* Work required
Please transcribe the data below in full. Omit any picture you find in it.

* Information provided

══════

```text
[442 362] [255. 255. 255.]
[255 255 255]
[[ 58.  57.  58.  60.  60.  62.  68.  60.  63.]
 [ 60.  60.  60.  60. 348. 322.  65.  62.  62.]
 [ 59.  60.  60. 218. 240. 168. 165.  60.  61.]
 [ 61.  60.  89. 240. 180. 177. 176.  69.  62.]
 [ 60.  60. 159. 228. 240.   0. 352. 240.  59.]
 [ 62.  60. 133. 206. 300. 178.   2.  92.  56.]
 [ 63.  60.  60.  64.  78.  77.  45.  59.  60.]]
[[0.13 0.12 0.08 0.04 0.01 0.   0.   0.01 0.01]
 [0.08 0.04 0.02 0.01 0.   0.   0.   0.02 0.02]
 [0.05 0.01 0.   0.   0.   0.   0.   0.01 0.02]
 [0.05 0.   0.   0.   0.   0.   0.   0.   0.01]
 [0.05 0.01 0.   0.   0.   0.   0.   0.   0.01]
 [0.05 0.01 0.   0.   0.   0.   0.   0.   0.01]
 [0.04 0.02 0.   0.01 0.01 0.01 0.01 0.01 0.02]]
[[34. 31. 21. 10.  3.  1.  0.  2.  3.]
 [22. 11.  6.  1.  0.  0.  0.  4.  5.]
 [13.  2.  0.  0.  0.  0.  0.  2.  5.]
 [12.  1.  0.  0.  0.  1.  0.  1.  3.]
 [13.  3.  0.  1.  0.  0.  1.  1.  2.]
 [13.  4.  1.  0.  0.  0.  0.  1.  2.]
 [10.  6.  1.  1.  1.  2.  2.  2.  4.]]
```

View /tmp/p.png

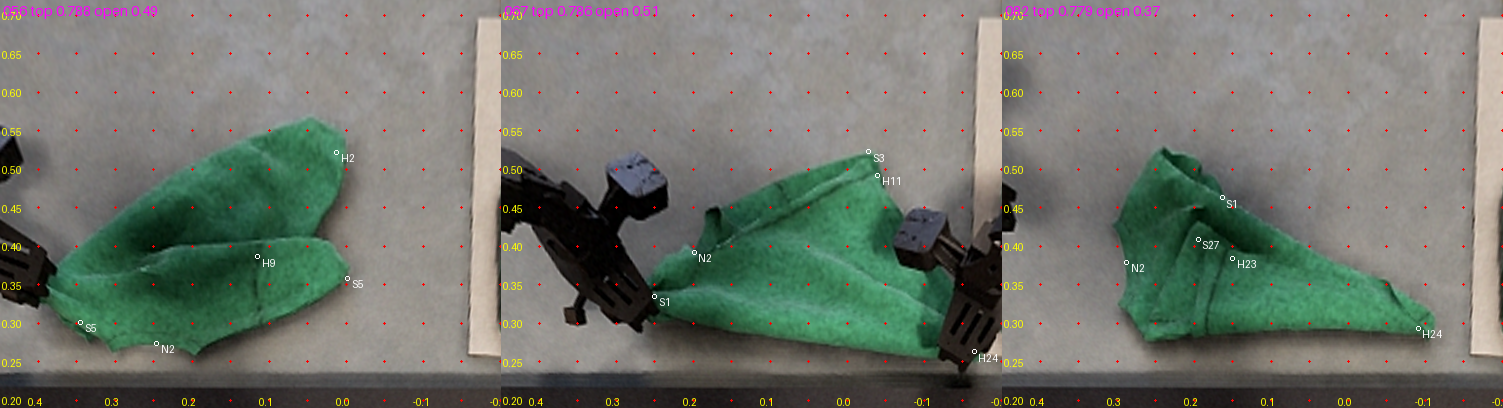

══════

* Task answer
```text
[442 362] [255. 255. 255.]
[255 255 255]
[[ 58.  57.  58.  60.  60.  62.  68.  60.  63.]
 [ 60.  60.  60.  60. 348. 322.  65.  62.  62.]
 [ 59.  60.  60. 218. 240. 168. 165.  60.  61.]
 [ 61.  60.  89. 240. 180. 177. 176.  69.  62.]
 [ 60.  60. 159. 228. 240.   0. 352. 240.  59.]
 [ 62.  60. 133. 206. 300. 178.   2.  92.  56.]
 [ 63.  60.  60.  64.  78.  77.  45.  59.  60.]]
[[0.13 0.12 0.08 0.04 0.01 0.   0.   0.01 0.01]
 [0.08 0.04 0.02 0.01 0.   0.   0.   0.02 0.02]
 [0.05 0.01 0.   0.   0.   0.   0.   0.01 0.02]
 [0.05 0.   0.   0.   0.   0.   0.   0.   0.01]
 [0.05 0.01 0.   0.   0.   0.   0.   0.   0.01]
 [0.05 0.01 0.   0.   0.   0.   0.   0.   0.01]
 [0.04 0.02 0.   0.01 0.01 0.01 0.01 0.01 0.02]]
[[34. 31. 21. 10.  3.  1.  0.  2.  3.]
 [22. 11.  6.  1.  0.  0.  0.  4.  5.]
 [13.  2.  0.  0.  0.  0.  0.  2.  5.]
 [12.  1.  0.  0.  0.  1.  0.  1.  3.]
 [13.  3.  0.  1.  0.  0.  1.  1.  2.]
 [13.  4.  1.  0.  0.  0.  0.  1.  2.]
 [10.  6.  1.  1.  1.  2.  2.  2.  4.]]
```

View /tmp/p.png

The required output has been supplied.